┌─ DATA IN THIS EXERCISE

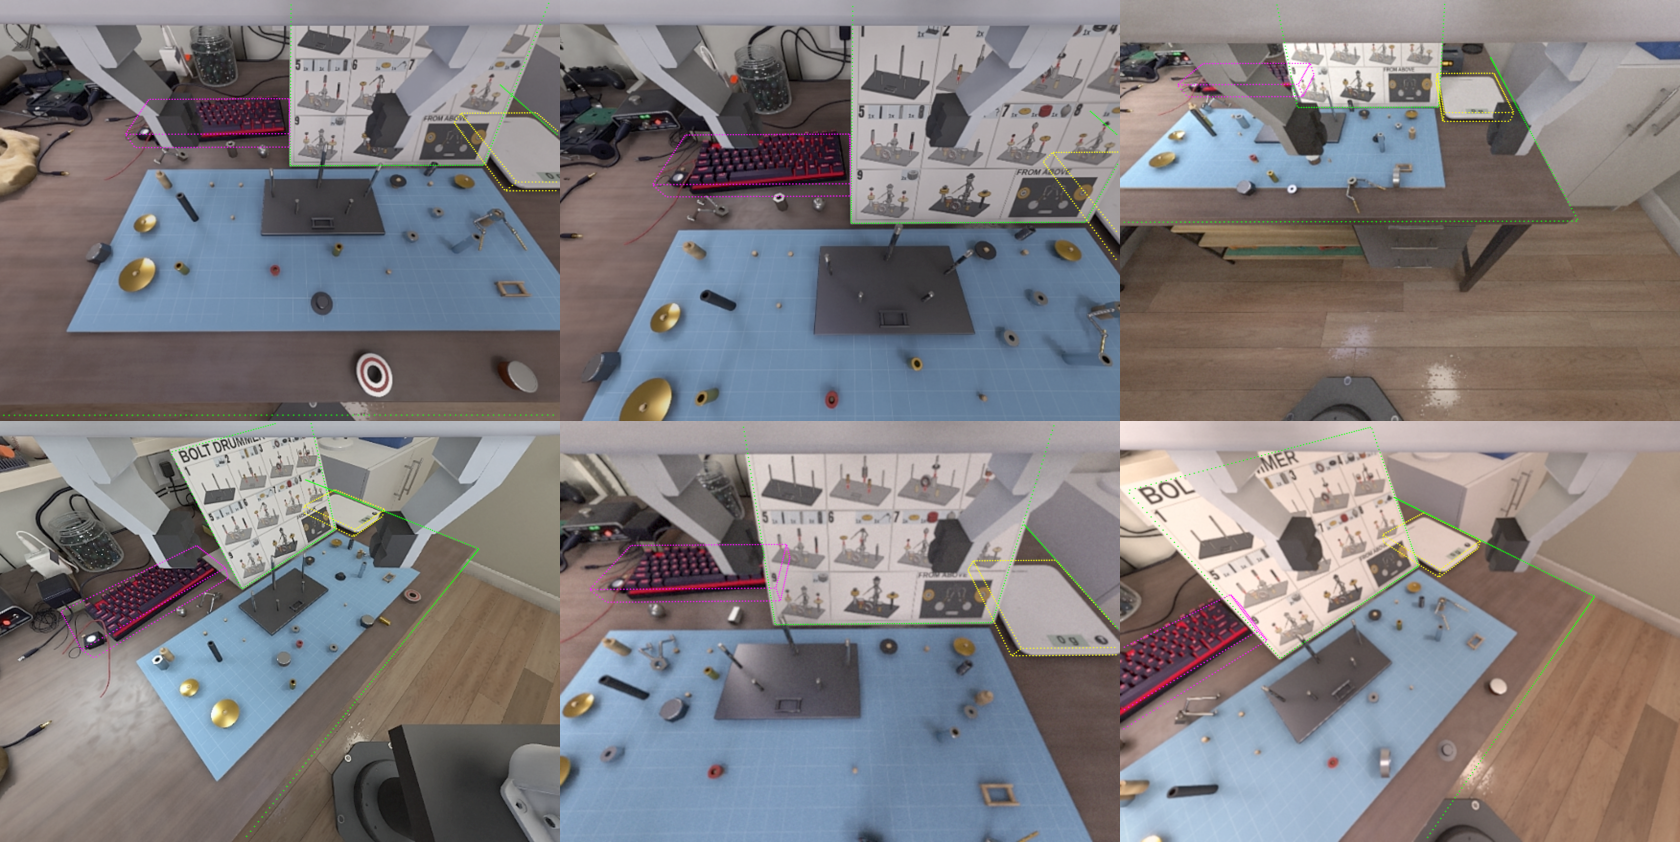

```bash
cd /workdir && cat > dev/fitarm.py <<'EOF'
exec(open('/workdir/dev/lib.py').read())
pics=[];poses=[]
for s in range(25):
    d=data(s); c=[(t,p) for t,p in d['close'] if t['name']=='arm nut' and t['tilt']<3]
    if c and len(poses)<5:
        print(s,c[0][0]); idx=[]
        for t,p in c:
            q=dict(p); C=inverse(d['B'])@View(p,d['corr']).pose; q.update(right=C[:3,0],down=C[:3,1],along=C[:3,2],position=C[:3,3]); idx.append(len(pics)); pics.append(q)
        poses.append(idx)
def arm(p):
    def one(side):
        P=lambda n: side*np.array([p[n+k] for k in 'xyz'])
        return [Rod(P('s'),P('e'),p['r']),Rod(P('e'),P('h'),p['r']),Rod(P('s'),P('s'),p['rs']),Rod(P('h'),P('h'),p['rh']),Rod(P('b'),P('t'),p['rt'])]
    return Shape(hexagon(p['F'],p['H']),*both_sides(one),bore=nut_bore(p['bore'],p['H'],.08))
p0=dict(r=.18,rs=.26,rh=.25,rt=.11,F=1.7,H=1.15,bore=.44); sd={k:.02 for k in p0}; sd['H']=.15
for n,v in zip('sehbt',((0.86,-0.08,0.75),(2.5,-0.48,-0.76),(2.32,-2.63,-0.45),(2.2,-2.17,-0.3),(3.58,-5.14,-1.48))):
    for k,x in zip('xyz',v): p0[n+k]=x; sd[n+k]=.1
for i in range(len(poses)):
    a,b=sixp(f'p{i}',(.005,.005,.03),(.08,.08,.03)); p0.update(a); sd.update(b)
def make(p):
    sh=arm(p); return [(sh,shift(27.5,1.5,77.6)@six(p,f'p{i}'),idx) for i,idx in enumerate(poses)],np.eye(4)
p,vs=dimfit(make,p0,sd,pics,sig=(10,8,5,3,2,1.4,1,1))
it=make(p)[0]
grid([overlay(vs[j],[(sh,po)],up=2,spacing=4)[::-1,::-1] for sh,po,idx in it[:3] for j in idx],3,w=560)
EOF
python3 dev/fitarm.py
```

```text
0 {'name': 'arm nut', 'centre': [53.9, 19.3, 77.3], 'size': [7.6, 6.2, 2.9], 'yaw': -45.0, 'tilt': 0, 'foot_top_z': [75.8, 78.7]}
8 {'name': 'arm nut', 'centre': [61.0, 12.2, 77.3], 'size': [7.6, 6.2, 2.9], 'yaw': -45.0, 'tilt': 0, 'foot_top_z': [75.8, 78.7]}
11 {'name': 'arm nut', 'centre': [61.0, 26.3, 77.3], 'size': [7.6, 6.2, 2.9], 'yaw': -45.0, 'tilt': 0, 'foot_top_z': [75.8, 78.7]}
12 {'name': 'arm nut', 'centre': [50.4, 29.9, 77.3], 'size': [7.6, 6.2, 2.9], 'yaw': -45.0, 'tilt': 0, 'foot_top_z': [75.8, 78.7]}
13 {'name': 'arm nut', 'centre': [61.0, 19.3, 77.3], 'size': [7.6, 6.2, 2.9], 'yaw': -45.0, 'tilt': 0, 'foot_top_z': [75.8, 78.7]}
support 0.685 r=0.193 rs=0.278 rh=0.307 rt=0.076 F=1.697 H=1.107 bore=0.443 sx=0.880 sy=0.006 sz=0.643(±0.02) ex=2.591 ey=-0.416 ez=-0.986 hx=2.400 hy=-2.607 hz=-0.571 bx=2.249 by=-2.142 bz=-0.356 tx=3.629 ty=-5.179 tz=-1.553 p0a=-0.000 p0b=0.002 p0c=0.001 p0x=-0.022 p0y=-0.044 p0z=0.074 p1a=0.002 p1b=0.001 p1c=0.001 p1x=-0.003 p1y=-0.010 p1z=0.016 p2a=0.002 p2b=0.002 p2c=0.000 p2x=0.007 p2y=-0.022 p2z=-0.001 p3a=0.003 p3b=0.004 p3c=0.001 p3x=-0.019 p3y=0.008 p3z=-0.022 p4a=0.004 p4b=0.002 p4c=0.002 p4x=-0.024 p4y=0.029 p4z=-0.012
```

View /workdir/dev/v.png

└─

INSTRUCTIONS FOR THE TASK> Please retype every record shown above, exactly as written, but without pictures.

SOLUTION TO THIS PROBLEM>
```bash
cd /workdir && cat > dev/fitarm.py <<'EOF'
exec(open('/workdir/dev/lib.py').read())
pics=[];poses=[]
for s in range(25):
    d=data(s); c=[(t,p) for t,p in d['close'] if t['name']=='arm nut' and t['tilt']<3]
    if c and len(poses)<5:
        print(s,c[0][0]); idx=[]
        for t,p in c:
            q=dict(p); C=inverse(d['B'])@View(p,d['corr']).pose; q.update(right=C[:3,0],down=C[:3,1],along=C[:3,2],position=C[:3,3]); idx.append(len(pics)); pics.append(q)
        poses.append(idx)
def arm(p):
    def one(side):
        P=lambda n: side*np.array([p[n+k] for k in 'xyz'])
        return [Rod(P('s'),P('e'),p['r']),Rod(P('e'),P('h'),p['r']),Rod(P('s'),P('s'),p['rs']),Rod(P('h'),P('h'),p['rh']),Rod(P('b'),P('t'),p['rt'])]
    return Shape(hexagon(p['F'],p['H']),*both_sides(one),bore=nut_bore(p['bore'],p['H'],.08))
p0=dict(r=.18,rs=.26,rh=.25,rt=.11,F=1.7,H=1.15,bore=.44); sd={k:.02 for k in p0}; sd['H']=.15
for n,v in zip('sehbt',((0.86,-0.08,0.75),(2.5,-0.48,-0.76),(2.32,-2.63,-0.45),(2.2,-2.17,-0.3),(3.58,-5.14,-1.48))):
    for k,x in zip('xyz',v): p0[n+k]=x; sd[n+k]=.1
for i in range(len(poses)):
    a,b=sixp(f'p{i}',(.005,.005,.03),(.08,.08,.03)); p0.update(a); sd.update(b)
def make(p):
    sh=arm(p); return [(sh,shift(27.5,1.5,77.6)@six(p,f'p{i}'),idx) for i,idx in enumerate(poses)],np.eye(4)
p,vs=dimfit(make,p0,sd,pics,sig=(10,8,5,3,2,1.4,1,1))
it=make(p)[0]
grid([overlay(vs[j],[(sh,po)],up=2,spacing=4)[::-1,::-1] for sh,po,idx in it[:3] for j in idx],3,w=560)
EOF
python3 dev/fitarm.py
```

```text
0 {'name': 'arm nut', 'centre': [53.9, 19.3, 77.3], 'size': [7.6, 6.2, 2.9], 'yaw': -45.0, 'tilt': 0, 'foot_top_z': [75.8, 78.7]}
8 {'name': 'arm nut', 'centre': [61.0, 12.2, 77.3], 'size': [7.6, 6.2, 2.9], 'yaw': -45.0, 'tilt': 0, 'foot_top_z': [75.8, 78.7]}
11 {'name': 'arm nut', 'centre': [61.0, 26.3, 77.3], 'size': [7.6, 6.2, 2.9], 'yaw': -45.0, 'tilt': 0, 'foot_top_z': [75.8, 78.7]}
12 {'name': 'arm nut', 'centre': [50.4, 29.9, 77.3], 'size': [7.6, 6.2, 2.9], 'yaw': -45.0, 'tilt': 0, 'foot_top_z': [75.8, 78.7]}
13 {'name': 'arm nut', 'centre': [61.0, 19.3, 77.3], 'size': [7.6, 6.2, 2.9], 'yaw': -45.0, 'tilt': 0, 'foot_top_z': [75.8, 78.7]}
support 0.685 r=0.193 rs=0.278 rh=0.307 rt=0.076 F=1.697 H=1.107 bore=0.443 sx=0.880 sy=0.006 sz=0.643(±0.02) ex=2.591 ey=-0.416 ez=-0.986 hx=2.400 hy=-2.607 hz=-0.571 bx=2.249 by=-2.142 bz=-0.356 tx=3.629 ty=-5.179 tz=-1.553 p0a=-0.000 p0b=0.002 p0c=0.001 p0x=-0.022 p0y=-0.044 p0z=0.074 p1a=0.002 p1b=0.001 p1c=0.001 p1x=-0.003 p1y=-0.010 p1z=0.016 p2a=0.002 p2b=0.002 p2c=0.000 p2x=0.007 p2y=-0.022 p2z=-0.001 p3a=0.003 p3b=0.004 p3c=0.001 p3x=-0.019 p3y=0.008 p3z=-0.022 p4a=0.004 p4b=0.002 p4c=0.002 p4x=-0.024 p4y=0.029 p4z=-0.012
```

View /workdir/dev/v.png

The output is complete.